With big money and a lot of reputation at stake, it’s no surprise that disagreements and quarrels have broken out in the world of high finance.And despite the veil of secrecy that surrounds many figures within the financial industry, there have been some high-powered individuals that have brought their private matters and personal relationships into the public spotlight.

So from seven-year old battles involving lawyers and millions of dollars to small quips that made the financial world gasp, we rounded up some of the most well known feuds in the financial industry.

Dan Loeb vs. Ken Griffin

In 2005, Citadel founder Griffin's poaching of New York hedge fund employees caught the eye of Third Point's Dan Loeb. Griffin, who charges a higher management fee than traditional hedge funders, was allegedly luring the employees away with offers of higher salaries.

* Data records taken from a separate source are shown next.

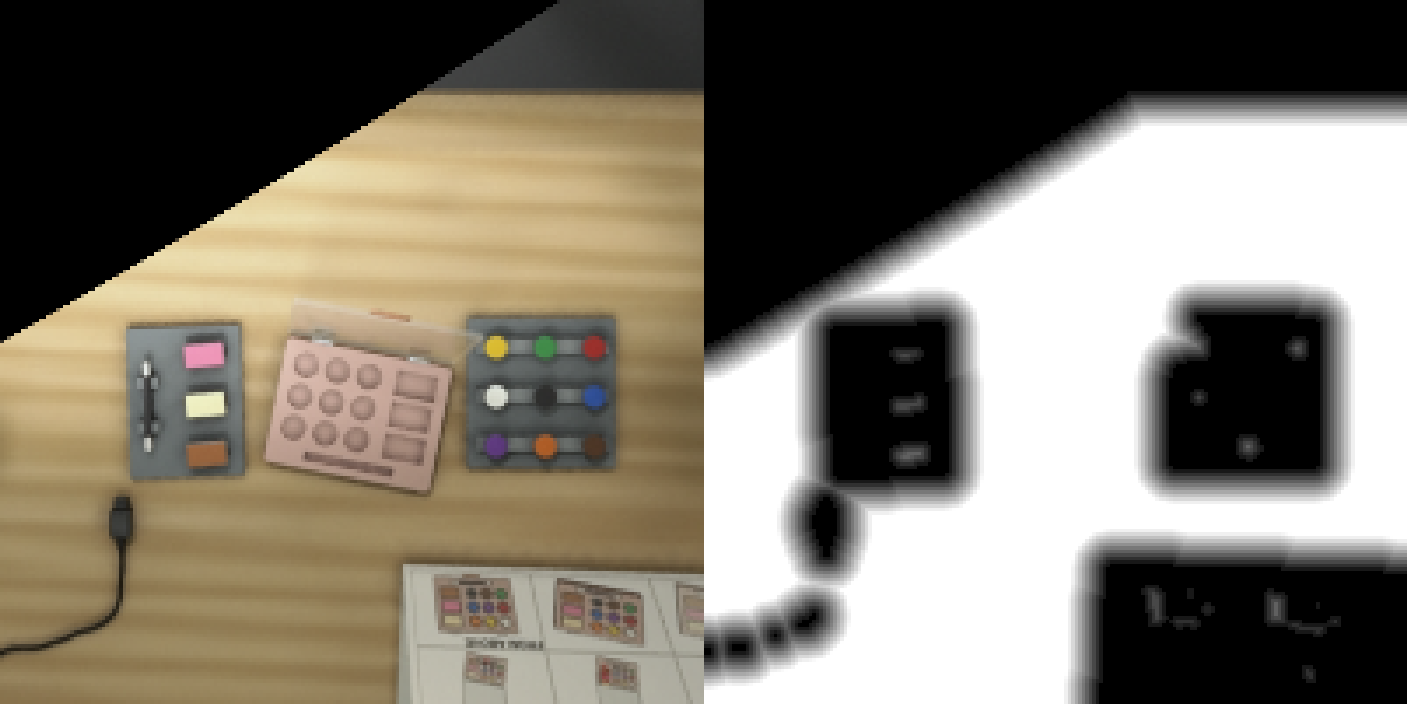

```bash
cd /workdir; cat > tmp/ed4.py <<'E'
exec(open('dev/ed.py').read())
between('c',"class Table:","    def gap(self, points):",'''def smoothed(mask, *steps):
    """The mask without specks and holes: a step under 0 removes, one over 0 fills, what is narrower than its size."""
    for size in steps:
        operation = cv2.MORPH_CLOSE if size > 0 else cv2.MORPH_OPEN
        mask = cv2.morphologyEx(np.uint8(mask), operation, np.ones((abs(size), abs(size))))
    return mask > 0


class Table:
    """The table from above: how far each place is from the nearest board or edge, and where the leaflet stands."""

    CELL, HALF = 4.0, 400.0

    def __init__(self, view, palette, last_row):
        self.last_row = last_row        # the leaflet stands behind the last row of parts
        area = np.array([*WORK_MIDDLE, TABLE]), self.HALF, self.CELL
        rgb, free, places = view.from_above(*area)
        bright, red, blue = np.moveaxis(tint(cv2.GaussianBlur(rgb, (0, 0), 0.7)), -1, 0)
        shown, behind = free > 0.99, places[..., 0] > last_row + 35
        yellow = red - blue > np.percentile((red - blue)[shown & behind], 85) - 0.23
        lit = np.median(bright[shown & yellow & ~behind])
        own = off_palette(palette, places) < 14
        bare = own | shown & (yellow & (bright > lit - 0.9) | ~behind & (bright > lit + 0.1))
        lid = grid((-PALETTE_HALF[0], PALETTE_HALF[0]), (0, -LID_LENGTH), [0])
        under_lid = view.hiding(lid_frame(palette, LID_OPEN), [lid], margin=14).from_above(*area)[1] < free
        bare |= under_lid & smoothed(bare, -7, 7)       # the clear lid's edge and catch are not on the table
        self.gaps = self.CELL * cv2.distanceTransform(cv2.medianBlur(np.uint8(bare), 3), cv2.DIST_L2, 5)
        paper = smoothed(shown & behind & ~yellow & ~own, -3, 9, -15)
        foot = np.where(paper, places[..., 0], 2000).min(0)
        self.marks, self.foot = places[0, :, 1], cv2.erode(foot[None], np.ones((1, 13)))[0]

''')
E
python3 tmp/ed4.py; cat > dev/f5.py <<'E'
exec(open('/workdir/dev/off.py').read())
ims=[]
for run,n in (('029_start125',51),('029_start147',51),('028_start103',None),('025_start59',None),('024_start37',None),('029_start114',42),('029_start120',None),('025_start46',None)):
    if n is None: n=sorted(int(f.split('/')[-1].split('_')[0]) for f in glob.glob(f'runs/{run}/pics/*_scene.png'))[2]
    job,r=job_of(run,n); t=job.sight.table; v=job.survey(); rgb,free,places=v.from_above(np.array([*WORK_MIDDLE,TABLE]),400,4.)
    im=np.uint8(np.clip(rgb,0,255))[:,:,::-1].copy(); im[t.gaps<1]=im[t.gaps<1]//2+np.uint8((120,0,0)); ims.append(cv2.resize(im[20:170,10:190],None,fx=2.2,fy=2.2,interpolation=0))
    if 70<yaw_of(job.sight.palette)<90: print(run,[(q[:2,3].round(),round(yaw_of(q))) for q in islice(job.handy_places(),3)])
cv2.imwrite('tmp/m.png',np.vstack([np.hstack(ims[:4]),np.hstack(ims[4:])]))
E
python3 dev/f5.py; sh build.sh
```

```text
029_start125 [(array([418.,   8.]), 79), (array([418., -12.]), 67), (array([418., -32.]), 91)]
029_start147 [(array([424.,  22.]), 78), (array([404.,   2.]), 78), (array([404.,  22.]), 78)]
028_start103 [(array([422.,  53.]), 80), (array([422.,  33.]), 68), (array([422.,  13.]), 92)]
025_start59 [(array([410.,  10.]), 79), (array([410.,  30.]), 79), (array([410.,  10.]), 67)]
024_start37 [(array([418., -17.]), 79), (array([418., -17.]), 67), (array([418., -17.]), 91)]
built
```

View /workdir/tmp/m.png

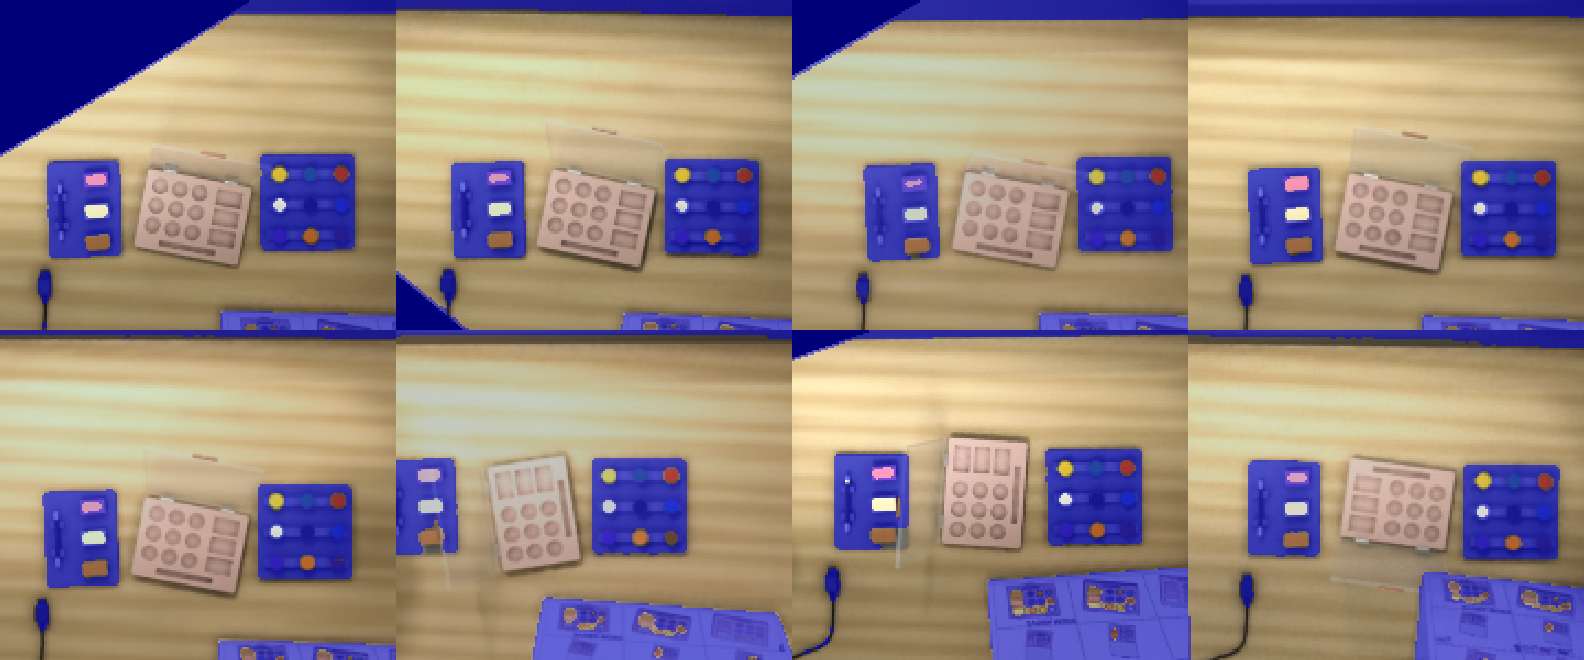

Loeb, who is known for his scathing letters to CEOs when he feels that companies he has invested in are not doing well, took up his poison pen and wrote Griffin a scathing letter. In it, he called Citadel a 'gulag' and forbade him from approaching any Third Point employees under any circumstances. He also told Griffin matter of factly that Citadel was 'over-rated' and that Griffin does not know how to manage people.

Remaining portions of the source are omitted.